Measurements were performed by using a ‘‘zero-order’’ trough that composed with one reaction compartment (volume 2.5 mL, surface area 12.56 cm²) and two reservoir compartment (surface area, 55.46 cm²) connected to each other by a small surface channel. The principle of the method was described previously [27]. The aqueous subphase of the reaction compartment contained β-Cyclodextrin (final bulk concentration, 3 mg/mL) which was solubilized in PB buffer (50 mM, pH 6.0 or 7.0). Buffer was prepared with Milli-Q water and strained through a 0.45 μm membrane. A magnetic stirrer (diameter 0.5 cm) was used to stir the sub-phase at 250 rpm. Variations with surface pressure (10–30 mN/m) in the catalytic activities of rGZEL were evaluated according to method reported previously [17]. Activities were expressed as the number of moles of substrate hydrolyzed per unit time and unit reaction compartment area per milligram of enzyme in the ‘‘zero-order’’ trough (moles.cm⁻²min⁻¹mg⁻¹). Data analysis for sterespecificity index and regioselectivity index was performed according to the method reported previously [18,24].

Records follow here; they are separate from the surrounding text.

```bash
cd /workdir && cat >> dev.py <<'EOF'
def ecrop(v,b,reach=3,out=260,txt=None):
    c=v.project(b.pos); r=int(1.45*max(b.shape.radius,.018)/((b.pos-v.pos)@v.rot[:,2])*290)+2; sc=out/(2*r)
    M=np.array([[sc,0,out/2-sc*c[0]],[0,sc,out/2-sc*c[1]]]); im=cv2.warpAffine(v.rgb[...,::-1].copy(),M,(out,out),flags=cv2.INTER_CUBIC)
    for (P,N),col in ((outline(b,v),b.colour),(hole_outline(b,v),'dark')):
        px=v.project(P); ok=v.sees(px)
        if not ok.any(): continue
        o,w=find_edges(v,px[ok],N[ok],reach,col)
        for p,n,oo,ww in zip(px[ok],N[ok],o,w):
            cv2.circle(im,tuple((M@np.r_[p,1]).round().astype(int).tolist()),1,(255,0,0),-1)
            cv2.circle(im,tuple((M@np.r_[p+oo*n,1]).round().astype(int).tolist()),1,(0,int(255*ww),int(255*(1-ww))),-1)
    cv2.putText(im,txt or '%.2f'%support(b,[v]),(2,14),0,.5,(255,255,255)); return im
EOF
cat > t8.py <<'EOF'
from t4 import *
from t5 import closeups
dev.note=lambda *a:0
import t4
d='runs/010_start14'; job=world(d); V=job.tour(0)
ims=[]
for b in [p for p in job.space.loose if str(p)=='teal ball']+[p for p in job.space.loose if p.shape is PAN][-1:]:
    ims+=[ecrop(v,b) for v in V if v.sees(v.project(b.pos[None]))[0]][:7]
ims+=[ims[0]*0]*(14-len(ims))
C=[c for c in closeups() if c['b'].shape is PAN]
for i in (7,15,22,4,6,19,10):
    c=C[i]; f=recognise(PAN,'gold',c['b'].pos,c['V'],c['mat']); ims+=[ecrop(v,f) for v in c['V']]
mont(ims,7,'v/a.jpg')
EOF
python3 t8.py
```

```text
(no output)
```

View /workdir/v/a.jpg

3.7. Construction the Structures of GZEL with an Open Conformation and in Silico Docking

Although the crystal structure of GZEL had been resolved, however, only a closed conformation (PDB ID: 3NGM) was obtained [9], and the open conformation for this enzyme is still lacking. Herein, we choose to model the open state of GZEL, which is required for the docking of substrate into the active site. The open conformation of GZEL was constructed by homology modeling using MODELLER package (Discovery Studio, Accelrys Inc. San Diego, CA, USA), with the open lid Thermomyces lanuginosus lipase (TLL) structure (PDB ID: 1EIN) and the crystal structure of GZEL (PDB ID: 3NGM) as templates, according to the method reported before [9]. Ligandfit docking (Discovery Studio, Accelrys lnc., San Diego, CA, USA) was employed to dock the substrate molecules into catalytic pocket. Four ligands used for docking were the comparison of the results with available experimental data: 1,3-DDG (S2), 1,3-DDG (R2), DiC8-PS and DiC8-MGDG. The complex structure which has most suitable binding position and orientation was selected to minimize the energy of ligands by In Situ Ligand Minimization (Discovery Studio, Accelrys lnc., San Diego, CA, USA). Modeled complex structures were visualized and analyzed using the PyMOL software (DeLano Scientific, Palo Alto, CA, USA).

4. Conclusions

The recombinant lipase from Gibberella zeae (rGZEL) hydrolyzes not only triglycerides but also phospholipids and glycolipids. More interestingly, experimental results showed that GZEL displayed higher preference to R configuration. These findings underline the importance of increasing our understanding of the characteristic features of this enzyme. Results indicate that GZEL is a promising enzyme for industrial application with the broad substrate specificity towards different classes of lipids.